FIG. 1 is a flow chart of a specific embodiment of a vehicle-mounted laser radar data precision detection method based on single-point laser point cloud according to the present invention;
FIG. 2 is a flow chart of a point cloud comparison method based on normal vectors in a specific embodiment of the vehicle-mounted laser radar data precision detection method based on single-point laser point cloud of the present invention;
FIG. 3 is a model diagram of normal vector calculation in a specific embodiment of the vehicle-mounted laser radar data accuracy detection method based on single-point laser point cloud of the present invention;
fig. 4 is a model diagram of deformation amount calculation in a specific embodiment of the vehicle-mounted laser radar data precision detection method based on single-point laser point cloud.
Detailed Description
The technical solutions in the embodiments of the present invention will be clearly and completely described below with reference to the drawings in the embodiments of the present invention, and it is obvious that the described embodiments are only a part of the embodiments of the present invention, and not all of the embodiments. All other embodiments, which can be derived by a person skilled in the art from the embodiments given herein without making any creative effort, shall fall within the protection scope of the present invention.
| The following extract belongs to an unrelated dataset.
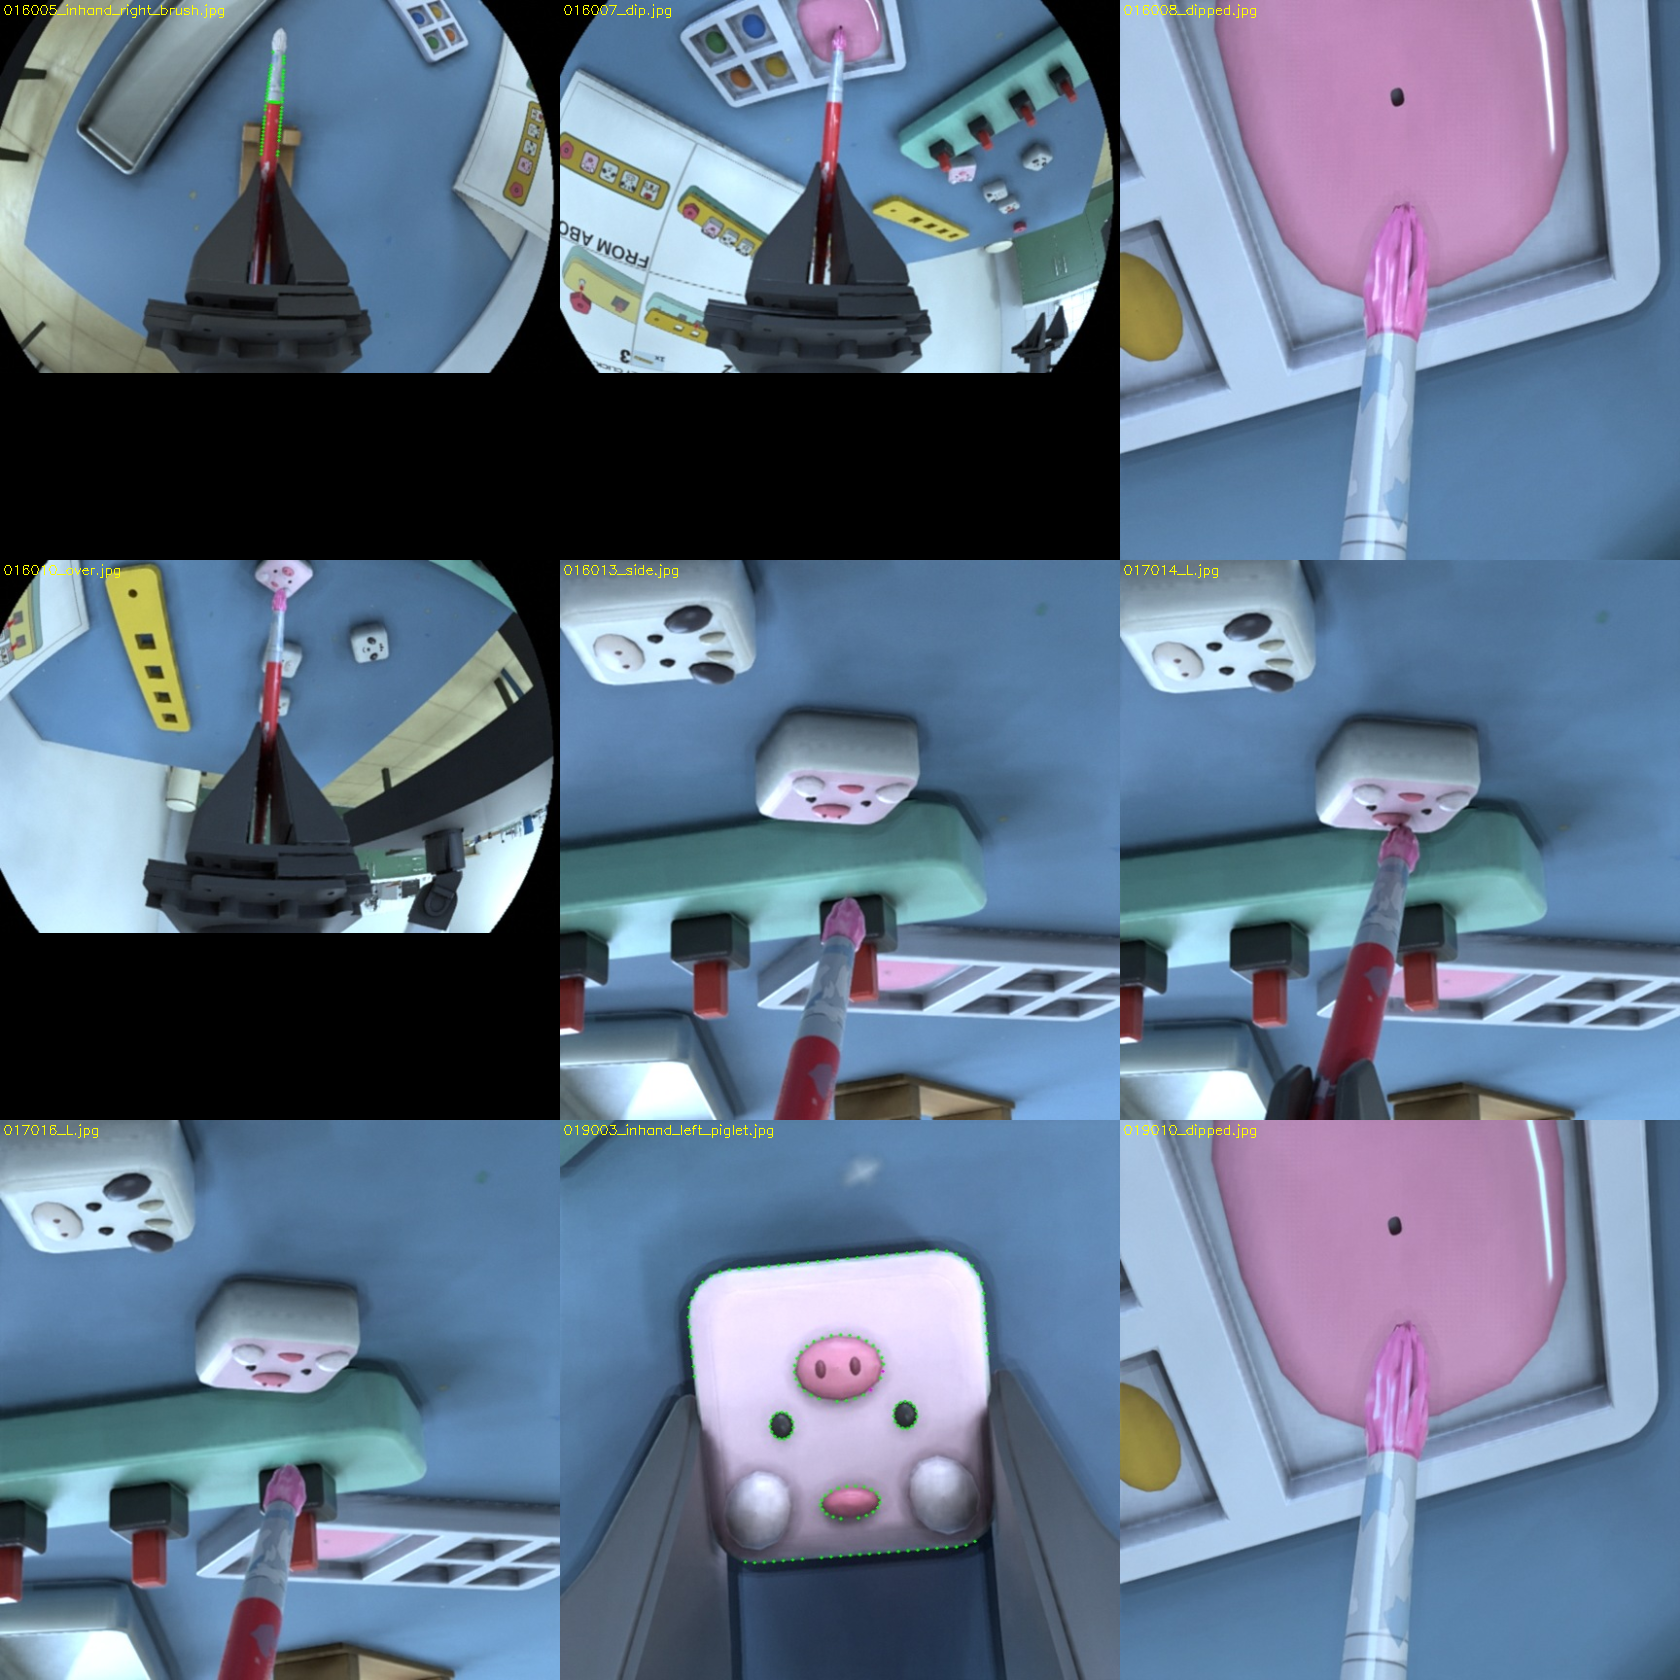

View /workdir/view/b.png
High-precision maps, one of the technologies at the core of unmanned vehicles, have become an important basic technology in the intelligent internet automobile technology industry. Especially in the face of autonomous driving systems of the level above L3. Compared with the common map, the high-precision map has higher precision and generally needs to be controlled within 20CM, and the vehicle-mounted laser point cloud data is base data for producing high precision.
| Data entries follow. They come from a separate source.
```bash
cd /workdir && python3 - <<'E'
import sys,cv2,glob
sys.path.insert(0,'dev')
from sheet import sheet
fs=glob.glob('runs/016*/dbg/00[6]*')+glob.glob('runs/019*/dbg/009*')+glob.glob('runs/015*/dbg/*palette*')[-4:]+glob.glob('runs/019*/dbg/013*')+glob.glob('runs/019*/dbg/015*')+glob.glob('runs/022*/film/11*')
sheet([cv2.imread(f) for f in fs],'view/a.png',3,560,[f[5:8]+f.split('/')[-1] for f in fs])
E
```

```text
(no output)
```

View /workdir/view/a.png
Referring to fig. 1, a method for detecting data accuracy of a vehicle-mounted laser radar based on a single-point laser point cloud in this embodiment includes the following steps:
s100, acquiring vehicle-mounted laser point cloud data: and acquiring the road condition of the high-precision map to be produced by using a vehicle-mounted laser radar acquisition vehicle so as to acquire corresponding vehicle-mounted laser point cloud data. The vehicle-mounted laser radar acquisition vehicle is provided with a laser radar, a GPS, a camera and an inertia measuring instrument, and point cloud data acquired by the laser radar, GPS data, image data acquired by the camera and position data acquired by the inertia measuring instrument are fused to obtain vehicle-mounted laser radar point cloud data. An inertial measurement unit is a device for vehicle-mounted laser scanning, and is used for position determination in a GPS unlocking state.
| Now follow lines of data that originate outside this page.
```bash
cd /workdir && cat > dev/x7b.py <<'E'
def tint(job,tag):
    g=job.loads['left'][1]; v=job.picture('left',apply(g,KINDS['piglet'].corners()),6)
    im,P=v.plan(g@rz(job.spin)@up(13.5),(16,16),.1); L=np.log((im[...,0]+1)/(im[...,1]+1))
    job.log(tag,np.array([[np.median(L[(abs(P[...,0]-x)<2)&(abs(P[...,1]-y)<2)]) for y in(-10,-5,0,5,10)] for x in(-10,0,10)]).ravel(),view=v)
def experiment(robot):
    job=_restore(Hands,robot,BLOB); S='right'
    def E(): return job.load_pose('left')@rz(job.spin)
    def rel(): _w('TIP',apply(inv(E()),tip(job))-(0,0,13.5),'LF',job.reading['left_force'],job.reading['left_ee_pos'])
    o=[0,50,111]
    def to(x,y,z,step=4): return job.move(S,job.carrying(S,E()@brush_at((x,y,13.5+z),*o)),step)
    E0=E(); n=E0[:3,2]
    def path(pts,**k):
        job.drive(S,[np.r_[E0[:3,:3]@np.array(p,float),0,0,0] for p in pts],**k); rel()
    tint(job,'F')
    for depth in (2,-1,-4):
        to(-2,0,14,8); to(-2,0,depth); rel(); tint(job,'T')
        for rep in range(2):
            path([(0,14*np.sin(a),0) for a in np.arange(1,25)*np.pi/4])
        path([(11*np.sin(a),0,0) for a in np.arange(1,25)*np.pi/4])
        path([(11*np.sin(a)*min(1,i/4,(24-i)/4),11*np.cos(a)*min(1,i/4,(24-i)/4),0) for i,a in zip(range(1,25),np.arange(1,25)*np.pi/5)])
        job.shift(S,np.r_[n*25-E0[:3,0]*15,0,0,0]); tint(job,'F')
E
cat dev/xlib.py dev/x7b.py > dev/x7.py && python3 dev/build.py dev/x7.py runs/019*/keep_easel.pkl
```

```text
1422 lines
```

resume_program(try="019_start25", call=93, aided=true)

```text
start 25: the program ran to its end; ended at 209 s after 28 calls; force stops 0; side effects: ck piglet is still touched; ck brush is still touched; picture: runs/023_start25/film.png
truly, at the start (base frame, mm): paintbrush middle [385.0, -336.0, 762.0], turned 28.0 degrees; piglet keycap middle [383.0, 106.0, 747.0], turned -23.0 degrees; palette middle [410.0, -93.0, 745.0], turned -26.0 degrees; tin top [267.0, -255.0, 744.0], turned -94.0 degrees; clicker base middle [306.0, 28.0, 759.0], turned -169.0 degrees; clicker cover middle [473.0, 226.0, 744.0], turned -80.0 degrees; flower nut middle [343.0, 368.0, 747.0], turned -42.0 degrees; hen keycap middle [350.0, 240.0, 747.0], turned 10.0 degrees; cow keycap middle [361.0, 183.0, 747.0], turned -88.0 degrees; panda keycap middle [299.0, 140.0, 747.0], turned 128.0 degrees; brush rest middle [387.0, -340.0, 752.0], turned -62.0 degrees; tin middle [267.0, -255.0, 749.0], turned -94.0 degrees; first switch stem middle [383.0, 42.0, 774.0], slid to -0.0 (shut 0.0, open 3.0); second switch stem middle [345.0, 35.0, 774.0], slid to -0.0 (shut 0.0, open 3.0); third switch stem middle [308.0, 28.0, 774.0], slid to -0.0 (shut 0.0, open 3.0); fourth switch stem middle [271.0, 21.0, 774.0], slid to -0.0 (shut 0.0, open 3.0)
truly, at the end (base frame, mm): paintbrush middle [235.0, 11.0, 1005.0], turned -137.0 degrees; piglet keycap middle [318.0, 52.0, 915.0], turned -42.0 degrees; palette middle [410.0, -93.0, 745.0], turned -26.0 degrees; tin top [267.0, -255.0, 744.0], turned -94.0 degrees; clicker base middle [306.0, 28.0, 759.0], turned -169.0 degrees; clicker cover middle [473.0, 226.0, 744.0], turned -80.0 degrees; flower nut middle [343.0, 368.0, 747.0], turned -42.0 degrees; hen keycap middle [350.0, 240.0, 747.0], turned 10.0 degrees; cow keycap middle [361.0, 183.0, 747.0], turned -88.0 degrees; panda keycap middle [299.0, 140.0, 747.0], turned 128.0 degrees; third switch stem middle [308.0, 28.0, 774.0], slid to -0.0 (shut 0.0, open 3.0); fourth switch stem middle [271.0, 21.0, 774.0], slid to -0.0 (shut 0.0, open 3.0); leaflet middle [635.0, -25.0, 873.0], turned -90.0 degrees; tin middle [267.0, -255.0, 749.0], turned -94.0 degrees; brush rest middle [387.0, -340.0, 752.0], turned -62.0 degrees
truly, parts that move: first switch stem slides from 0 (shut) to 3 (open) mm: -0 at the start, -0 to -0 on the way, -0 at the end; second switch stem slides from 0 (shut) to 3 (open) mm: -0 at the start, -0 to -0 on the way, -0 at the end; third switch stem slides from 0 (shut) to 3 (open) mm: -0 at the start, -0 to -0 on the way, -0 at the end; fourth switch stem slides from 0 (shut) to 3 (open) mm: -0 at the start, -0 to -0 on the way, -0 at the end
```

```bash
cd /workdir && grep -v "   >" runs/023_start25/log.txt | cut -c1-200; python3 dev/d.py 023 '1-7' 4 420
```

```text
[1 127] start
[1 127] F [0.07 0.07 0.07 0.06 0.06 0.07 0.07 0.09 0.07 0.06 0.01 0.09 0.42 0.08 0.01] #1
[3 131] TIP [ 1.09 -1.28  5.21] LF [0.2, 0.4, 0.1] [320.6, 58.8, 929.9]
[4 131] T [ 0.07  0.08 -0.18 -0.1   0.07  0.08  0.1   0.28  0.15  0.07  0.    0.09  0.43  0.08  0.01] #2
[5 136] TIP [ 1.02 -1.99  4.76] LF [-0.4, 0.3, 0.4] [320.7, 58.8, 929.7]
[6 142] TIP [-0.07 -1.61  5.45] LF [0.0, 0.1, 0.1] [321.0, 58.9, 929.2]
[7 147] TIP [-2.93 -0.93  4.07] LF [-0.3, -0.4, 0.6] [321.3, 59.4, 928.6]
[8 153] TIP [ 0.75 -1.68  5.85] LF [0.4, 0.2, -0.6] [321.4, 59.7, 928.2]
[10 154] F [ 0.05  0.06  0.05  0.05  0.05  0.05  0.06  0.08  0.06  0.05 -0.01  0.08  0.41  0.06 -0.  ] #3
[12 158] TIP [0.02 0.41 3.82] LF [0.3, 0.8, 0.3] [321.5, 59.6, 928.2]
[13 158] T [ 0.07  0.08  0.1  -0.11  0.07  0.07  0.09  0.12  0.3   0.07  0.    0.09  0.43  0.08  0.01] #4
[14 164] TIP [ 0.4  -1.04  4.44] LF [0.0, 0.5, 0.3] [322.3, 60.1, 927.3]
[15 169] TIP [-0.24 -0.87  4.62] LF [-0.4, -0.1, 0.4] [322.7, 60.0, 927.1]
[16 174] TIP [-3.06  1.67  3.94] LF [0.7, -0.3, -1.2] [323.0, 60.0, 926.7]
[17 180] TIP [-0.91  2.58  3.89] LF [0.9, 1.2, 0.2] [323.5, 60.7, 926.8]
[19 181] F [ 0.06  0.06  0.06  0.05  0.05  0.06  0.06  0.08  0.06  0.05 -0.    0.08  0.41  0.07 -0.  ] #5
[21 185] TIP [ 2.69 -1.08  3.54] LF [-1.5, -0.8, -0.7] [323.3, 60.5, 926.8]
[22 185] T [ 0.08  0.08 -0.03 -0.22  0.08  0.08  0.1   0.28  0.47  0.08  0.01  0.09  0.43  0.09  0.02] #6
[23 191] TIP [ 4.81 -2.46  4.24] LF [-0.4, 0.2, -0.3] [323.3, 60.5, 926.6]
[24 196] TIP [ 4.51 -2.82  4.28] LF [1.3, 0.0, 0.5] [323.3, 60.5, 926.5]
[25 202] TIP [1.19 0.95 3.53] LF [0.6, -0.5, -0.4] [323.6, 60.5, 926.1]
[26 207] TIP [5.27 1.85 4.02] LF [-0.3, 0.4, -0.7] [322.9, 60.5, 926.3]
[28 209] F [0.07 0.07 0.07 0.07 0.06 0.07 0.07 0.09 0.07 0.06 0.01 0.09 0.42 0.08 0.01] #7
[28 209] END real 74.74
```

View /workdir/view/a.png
The method comprises the following specific steps:
the road condition of a high-precision map to be produced is collected by using a vehicle-mounted laser radar collecting vehicle, the vehicle speed is 40 kilometers per hour, the laser emission frequency is 200 Hz, the laser point cloud density is 60 ten thousand points per second, the image resolution is 3000 ten thousand pixels, and the inertial navigation null shift is 0.005 DEG/hour. Sequentially connecting equipment according to an operation flow, measuring a DMI (wheel encoder) offset component, connecting a GNSS receiver and a camera, and checking that the POS Mode state is Nav: aligned; the DMI state is ZUPD or OK; the RMS Accuracy value in Position decreases to around 1 m. After the static calibration is finished, the vehicle is started, an inertial navigation system (an inertial measurement instrument) is activated in a dynamic calibration mode, the yaw angle precision is improved, and the GPS receiving number is ensured to be more than 7 in the acquisition process.
When the number of the one-way passing lanes of the whole road is less than 3 lanes, the road is collected once, when the number of the one-way passing lanes is more than 3 lanes and is less than 6 lanes, the road is collected for 2 times, and the collection is performed on the road by analogy in sequence. The bidirectional traffic road is collected again and again according to the requirement of the number of lanes.
S200, acquiring single-point laser point cloud data: and determining fixed coordinates, erecting a base station type three-dimensional laser scanner, and scanning the road condition of the vehicle-mounted laser point cloud data needing to be calibrated to obtain corresponding single-point laser point cloud data. The base station type three-dimensional laser scanner performs full-automatic 3.5mm @25m precision stepping measurement from left to right and from top to bottom on a scanned object through a 200 ten thousand point/second high-speed laser scanning measurement method to obtain three-dimensional coordinates, reflection intensity and RGB information of the surface of the measured object and dense point cloud data, and scanned point cloud is accurately registered to the data through an ICP (inductively coupled plasma) and feature-based registration method, so that a high-precision data source is provided for high-precision navigation electronic map application. It should be noted that, the registration method based on ICP and feature is the prior art, and briefly, ICP finds a rotation matrix and a translation vector of two pieces of point clouds to form a target function, and the point clouds to be converted can be superposed on the target point cloud through rotation and translation; the feature-based registration is the matching of the same name points, and this embodiment is not described herein again.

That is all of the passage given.